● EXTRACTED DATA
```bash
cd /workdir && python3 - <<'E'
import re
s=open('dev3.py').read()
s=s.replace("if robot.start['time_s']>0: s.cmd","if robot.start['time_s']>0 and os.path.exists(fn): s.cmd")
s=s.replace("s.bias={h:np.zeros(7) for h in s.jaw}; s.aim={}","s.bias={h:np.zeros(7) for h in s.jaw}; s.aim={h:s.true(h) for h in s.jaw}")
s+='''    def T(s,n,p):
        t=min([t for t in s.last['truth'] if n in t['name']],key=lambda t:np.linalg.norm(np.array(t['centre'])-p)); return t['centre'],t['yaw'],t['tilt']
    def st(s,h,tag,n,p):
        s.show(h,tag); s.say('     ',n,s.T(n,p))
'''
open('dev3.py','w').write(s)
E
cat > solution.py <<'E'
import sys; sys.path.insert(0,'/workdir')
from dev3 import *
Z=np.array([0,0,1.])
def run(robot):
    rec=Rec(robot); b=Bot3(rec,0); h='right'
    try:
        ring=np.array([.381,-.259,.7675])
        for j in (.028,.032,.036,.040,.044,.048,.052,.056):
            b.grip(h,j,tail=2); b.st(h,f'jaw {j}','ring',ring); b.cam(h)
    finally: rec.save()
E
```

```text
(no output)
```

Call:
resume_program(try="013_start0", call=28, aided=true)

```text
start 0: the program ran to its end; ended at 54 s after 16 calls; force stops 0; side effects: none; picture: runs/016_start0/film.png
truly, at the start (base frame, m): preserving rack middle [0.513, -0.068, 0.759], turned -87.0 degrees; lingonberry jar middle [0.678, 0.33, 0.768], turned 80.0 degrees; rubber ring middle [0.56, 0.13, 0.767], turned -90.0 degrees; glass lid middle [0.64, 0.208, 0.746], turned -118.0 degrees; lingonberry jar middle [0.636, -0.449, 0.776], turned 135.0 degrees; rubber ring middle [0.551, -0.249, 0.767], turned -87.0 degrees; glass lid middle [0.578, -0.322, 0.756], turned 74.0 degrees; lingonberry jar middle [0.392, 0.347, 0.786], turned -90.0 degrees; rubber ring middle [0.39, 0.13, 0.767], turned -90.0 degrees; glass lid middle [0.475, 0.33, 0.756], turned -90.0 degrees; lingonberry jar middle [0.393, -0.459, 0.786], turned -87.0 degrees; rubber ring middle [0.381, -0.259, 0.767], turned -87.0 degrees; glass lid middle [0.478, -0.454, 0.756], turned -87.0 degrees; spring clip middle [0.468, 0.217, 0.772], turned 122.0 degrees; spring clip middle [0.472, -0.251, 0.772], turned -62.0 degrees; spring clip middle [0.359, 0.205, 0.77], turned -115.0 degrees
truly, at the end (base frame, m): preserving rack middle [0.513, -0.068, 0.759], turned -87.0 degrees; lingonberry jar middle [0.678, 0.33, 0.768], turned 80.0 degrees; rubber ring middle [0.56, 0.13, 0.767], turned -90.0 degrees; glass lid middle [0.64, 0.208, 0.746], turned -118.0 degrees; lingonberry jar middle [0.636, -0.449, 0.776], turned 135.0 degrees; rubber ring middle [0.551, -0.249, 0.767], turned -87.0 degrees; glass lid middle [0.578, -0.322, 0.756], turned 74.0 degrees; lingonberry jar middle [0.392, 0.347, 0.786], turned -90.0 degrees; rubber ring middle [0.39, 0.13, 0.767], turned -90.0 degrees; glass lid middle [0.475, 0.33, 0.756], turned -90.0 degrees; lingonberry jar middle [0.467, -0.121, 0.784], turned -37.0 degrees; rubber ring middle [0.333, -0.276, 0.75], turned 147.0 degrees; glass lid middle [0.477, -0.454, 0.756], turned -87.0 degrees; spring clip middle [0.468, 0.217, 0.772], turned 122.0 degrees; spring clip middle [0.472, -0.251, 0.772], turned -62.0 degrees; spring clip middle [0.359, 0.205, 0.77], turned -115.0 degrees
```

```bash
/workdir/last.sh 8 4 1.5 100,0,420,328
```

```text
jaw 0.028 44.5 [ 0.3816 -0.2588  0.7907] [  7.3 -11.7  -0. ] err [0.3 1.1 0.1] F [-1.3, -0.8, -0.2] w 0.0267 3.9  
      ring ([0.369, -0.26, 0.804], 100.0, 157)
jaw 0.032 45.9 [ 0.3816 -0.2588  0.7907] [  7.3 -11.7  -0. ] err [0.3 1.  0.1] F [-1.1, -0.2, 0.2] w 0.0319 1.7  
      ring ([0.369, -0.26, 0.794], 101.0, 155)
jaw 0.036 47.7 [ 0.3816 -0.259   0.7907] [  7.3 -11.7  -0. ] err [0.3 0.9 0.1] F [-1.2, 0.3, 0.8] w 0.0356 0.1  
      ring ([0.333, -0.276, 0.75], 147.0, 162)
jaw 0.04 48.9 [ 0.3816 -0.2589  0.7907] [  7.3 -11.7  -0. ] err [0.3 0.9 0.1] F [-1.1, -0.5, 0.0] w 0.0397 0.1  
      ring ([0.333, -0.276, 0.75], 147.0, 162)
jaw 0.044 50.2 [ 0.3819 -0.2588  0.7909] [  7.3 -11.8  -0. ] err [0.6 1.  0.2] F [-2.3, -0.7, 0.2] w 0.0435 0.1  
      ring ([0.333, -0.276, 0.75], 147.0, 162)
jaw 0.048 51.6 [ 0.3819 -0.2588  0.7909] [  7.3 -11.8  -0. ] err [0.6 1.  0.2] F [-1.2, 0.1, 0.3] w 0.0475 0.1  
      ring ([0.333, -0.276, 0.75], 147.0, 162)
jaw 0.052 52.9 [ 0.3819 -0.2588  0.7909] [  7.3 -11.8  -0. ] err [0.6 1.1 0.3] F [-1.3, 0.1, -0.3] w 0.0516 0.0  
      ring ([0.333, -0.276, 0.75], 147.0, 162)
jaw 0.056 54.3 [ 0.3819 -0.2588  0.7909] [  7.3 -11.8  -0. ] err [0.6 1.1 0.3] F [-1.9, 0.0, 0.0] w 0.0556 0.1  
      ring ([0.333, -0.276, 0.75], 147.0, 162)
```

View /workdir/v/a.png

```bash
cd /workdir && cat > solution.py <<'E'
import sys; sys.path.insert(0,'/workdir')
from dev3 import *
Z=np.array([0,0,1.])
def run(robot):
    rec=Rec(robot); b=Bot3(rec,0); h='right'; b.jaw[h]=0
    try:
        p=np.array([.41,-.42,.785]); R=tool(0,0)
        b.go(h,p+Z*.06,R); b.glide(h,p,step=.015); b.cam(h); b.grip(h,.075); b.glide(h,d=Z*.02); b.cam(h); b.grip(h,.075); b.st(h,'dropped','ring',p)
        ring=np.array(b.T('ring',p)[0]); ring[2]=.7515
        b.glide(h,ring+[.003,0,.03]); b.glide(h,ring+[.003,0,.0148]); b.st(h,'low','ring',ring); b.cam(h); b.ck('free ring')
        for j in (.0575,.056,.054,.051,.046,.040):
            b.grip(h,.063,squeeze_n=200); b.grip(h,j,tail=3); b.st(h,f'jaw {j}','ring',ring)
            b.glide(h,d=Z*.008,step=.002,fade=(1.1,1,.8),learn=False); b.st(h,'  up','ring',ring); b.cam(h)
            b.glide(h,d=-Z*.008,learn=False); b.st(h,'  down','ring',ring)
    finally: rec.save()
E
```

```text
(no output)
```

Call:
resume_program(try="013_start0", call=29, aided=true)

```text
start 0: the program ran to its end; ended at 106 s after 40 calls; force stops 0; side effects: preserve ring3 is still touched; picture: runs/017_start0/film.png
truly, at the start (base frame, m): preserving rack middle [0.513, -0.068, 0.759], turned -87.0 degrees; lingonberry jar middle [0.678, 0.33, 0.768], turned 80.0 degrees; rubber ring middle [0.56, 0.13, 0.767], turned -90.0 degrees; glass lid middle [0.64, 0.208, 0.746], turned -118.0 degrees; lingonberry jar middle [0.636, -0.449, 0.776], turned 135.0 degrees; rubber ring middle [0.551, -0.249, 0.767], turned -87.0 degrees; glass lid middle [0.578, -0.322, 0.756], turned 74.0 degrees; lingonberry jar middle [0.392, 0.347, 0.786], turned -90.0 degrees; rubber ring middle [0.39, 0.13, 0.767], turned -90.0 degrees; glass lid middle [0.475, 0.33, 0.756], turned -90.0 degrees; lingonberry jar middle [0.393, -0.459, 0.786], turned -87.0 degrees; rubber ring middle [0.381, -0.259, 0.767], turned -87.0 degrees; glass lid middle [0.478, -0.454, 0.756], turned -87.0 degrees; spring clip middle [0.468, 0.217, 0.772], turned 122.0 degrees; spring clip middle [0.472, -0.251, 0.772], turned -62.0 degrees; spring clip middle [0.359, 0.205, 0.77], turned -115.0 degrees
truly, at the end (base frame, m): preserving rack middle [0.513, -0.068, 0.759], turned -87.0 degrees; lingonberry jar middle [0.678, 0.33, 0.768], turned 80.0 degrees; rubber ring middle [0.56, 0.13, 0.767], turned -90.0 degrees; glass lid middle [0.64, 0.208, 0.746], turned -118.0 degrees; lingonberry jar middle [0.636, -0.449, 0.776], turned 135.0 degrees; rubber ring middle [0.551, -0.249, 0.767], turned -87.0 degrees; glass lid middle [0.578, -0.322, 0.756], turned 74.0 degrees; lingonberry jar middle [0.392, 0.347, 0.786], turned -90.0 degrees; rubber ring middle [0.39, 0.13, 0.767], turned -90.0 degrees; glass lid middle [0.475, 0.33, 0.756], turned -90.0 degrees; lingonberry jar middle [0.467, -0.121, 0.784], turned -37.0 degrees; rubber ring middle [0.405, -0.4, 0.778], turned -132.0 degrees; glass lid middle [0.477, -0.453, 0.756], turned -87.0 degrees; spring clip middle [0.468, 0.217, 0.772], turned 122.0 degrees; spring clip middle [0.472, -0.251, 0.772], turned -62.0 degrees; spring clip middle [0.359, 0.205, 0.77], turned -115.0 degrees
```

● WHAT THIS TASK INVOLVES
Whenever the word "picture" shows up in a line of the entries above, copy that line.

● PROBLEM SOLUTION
start 0: the program ran to its end; ended at 54 s after 16 calls; force stops 0; side effects: none; picture: runs/016_start0/film.png
start 0: the program ran to its end; ended at 106 s after 40 calls; force stops 0; side effects: preserve ring3 is still touched; picture: runs/017_start0/film.png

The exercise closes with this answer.